Centripetalism put into practice
The changeover from BN to PH have allowed PH elected representatives, government agencies and institutions to depoliticize ethnicity by resolving the people’s problems on cross-ethnic basis. Malay constituents can take their problems directly to their non-Malay PH elected representatives without having to go through the local UMNO division chiefs. The non-Malay constituents similarly can approach their Malay PH elected representatives without having MCA or MIC local leaders as intermediaries. The constituents enjoy the confidence that the matters are resolved on an objective basis and not subject to ethnic interests or considerations.  In this way politicians can take moderate positions that accommodate all ethnic groups and avoid extreme or divisive positions. In the process the politicians gain support from across the ethnic divide. This process is now endangered if ethnic extremists are allowed to take central stage again and the space for moderates diminishes.
          
Patching Up the Tattered Myths
On May 9, the Pakatan Harapan government was given a golden opportunity to restructure the policies putting an end to divisive racial politics. It was a chance of a lifetime to put right the growing inequality of income, wealth and well-being of Malaysians irrespective of race and religion, to enhance social cohesion, provide for all their right to flourish and live the life they value in dignity and restore the nation to its rightful global economic order. It was bought and paid for by the blood, sweat and tears of those who sacrificed their careers, reputation and freedom over 20 years, for some stretching back 40 years or more. 
It is therefore tragic that Tun Mahathir and the Pakatan Harapan government did not fully grasp the opportunity offered. Instead, Tun Mahathir and his administration have stopped at only changing the personalities. They have not gone further to carry out the much-needed reforms. Recent events show, Tun Mahathir does not fully embrace the Pakatan Harapan reform agenda. He has now embarked on a contest to win Malay support from UMNO and PAS by showing that Bersatu is a better champion of Malay rights. In doing so, Tun Mahathir is building a roof of Malay dominance to cover the Pakatan Harapan foundation of multi-racial and multi-cultural beliefs. Tun Mahathir is stitching back and patching up the tattered myths of racial politics. He is resuscitating the old political-economic elite and attracting new ones to come under the Bersatu umbrella. Tun Mahathir is now working to replace UMNO hegemony with a Bersatu hegemony:

·                 On 1st November 2018, Tun Mahathir defended the NEP and its racial preferential programme in opening the Congress on the Future of the Bumiputera and the Nation 2018. He defended the practice of awarding contracts by “direct negotiations” and to continue doing away with meritocracy;

·                 On 1st November 2018, Dato Sri Azmin Ali, the Economic Affairs Minister in his parliament winding-up speech during the debate on the 11th Malaysia Mid-Term Review said that the PH government will continue with the spirit of the NEP and to realize its objectives;

·                 On 23rd November 2018, in the wake of UMNO and PAS objections, the cabinet reversed its decision to ratify the International Convention on the Elimination of Racial Discrimination (ICERD). The decision left Gun Kut, a member of the United Nations committee member monitoring the implementation of ICERD dumbfounded. He says the cabinet decision makes Malaysia to be seen as accepting racial discrimination;

·                 By 15th December 2018, a total of 16 MPs have quit UMNO and Bersatu proposes to accept them into its fold. These defectors have not shown they have changed their political philosophy or shed their UMNO culture;

·                 On 29th December 2018, Tun Mahathir at the Parti Pribumi Bersatu Malaysia’s 2nd General Assembly (the “Bersatu General Assembly”) hammered home the final nail in the coffin of multiracial politics and inclusive policies.
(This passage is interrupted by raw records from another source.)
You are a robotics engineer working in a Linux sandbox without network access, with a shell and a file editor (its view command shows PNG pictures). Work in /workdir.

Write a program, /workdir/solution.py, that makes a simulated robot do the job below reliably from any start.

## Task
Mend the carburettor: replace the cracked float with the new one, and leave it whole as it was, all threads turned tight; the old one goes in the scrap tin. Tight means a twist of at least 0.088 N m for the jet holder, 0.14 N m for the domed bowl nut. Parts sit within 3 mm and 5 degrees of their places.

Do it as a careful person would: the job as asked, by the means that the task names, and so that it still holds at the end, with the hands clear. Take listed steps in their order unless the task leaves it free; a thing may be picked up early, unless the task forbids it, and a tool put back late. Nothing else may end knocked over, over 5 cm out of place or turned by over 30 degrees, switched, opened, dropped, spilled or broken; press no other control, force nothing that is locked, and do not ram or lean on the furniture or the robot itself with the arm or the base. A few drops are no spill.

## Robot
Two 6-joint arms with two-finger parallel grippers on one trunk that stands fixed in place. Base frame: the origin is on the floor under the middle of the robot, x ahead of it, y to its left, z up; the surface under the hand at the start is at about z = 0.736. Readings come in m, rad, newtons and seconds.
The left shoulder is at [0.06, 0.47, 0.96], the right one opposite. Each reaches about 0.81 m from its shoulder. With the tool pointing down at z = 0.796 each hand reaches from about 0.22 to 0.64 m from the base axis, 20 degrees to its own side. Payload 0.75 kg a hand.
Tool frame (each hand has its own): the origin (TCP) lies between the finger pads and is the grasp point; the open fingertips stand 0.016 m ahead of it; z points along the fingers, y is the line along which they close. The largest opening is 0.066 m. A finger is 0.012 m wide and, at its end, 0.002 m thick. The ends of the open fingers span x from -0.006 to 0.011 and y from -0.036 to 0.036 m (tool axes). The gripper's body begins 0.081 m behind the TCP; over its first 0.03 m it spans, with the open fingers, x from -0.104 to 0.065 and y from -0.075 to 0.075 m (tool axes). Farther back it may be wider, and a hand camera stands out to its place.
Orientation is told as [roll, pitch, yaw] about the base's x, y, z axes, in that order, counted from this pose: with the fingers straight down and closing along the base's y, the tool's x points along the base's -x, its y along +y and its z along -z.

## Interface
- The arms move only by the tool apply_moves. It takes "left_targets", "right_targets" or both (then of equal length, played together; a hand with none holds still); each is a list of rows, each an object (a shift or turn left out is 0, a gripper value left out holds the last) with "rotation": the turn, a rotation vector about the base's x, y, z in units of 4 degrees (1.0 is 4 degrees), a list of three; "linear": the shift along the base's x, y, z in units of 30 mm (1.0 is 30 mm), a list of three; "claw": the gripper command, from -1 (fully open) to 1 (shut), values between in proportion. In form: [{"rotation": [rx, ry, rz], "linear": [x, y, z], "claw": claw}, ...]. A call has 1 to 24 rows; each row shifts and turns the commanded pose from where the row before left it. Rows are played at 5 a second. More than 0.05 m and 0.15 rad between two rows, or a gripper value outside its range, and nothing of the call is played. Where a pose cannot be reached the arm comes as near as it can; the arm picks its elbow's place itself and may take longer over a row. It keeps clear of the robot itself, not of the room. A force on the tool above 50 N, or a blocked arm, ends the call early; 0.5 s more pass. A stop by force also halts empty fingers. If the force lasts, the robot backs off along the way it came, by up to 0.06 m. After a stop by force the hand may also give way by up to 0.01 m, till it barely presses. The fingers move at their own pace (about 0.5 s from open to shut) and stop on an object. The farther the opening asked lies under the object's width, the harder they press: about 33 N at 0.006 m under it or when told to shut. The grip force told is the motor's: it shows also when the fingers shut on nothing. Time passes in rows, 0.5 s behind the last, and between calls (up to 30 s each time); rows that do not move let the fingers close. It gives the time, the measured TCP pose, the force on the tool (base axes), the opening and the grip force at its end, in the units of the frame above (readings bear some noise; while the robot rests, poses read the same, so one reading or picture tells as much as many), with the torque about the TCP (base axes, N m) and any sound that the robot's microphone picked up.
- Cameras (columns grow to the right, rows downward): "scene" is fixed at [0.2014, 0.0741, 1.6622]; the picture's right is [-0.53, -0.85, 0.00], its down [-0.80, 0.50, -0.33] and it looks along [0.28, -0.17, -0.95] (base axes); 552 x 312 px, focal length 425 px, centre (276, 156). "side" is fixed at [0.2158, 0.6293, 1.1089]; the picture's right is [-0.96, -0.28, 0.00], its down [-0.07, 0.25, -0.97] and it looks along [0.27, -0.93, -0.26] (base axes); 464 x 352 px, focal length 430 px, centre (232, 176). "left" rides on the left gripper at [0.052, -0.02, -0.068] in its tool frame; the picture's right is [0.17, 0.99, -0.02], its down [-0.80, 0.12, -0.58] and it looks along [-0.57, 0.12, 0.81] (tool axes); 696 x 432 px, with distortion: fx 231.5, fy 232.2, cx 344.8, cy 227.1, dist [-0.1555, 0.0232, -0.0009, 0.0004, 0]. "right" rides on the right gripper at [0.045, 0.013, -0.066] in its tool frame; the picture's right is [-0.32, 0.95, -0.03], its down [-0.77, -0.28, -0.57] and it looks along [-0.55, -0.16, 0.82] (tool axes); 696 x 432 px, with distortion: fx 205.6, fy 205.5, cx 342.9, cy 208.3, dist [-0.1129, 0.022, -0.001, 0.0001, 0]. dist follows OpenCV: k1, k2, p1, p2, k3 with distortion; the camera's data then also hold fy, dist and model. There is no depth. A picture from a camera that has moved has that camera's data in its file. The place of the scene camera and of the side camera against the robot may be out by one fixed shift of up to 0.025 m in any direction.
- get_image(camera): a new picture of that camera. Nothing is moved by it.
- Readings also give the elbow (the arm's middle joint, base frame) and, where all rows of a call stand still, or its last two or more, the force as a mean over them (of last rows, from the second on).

Tun Mahathir in his speech at the Bersatu General Assembly said the time has not yet come for multiracial political parties. Tun Mahathir reprised Malay fears of the other ethnic groups. He reminded the Malays that they would be left behind economically by the other races in their own motherland. He said the Malays need to hold on to political power to save their race. To retain their freedom. To do so, they have to unite behind Bersatu. They have to ensure the government is led by a Malay dominant party. The Malays need to sacrifice themselves for the greater good of their race and for their children’s future such as he is prepared to do, even to the extent of being called a racist.

Although, Tun Mahathir is asking the Malays to march to the beat of a different drummer, he is nevertheless, using the same ethno-nationalist drums beating out the same sounds of “blood and soil” that UMNO uses. In fact, Tun Mahathir pointed out in his speech, Bersatu is the UMNO of 2003.

Back on the Road to Serfdom and Mediocrity
It is undoubted that Tun Mahathir is sincere and earnest in his belief that social cohesion and addressing inequality amongst the different ethnic groups are to be achieved through the racial preferential policies of the NEP and Malay political dominance. There is, however, a viable alternative in the form of needs-based affirmative action and inclusive policies but these are not being taken up. Sadly, we are being taken back down the road to serfdom again. New Malaysia instead of being a society in search of excellence, will continue to perfect mediocrity. Instead of good governance and accountability, political patronage and rent-seeking will continue to thrive. Instead of social cohesion, there will be further social fragmentation, greater mistrust and deeper ethnic division among the citizens than before.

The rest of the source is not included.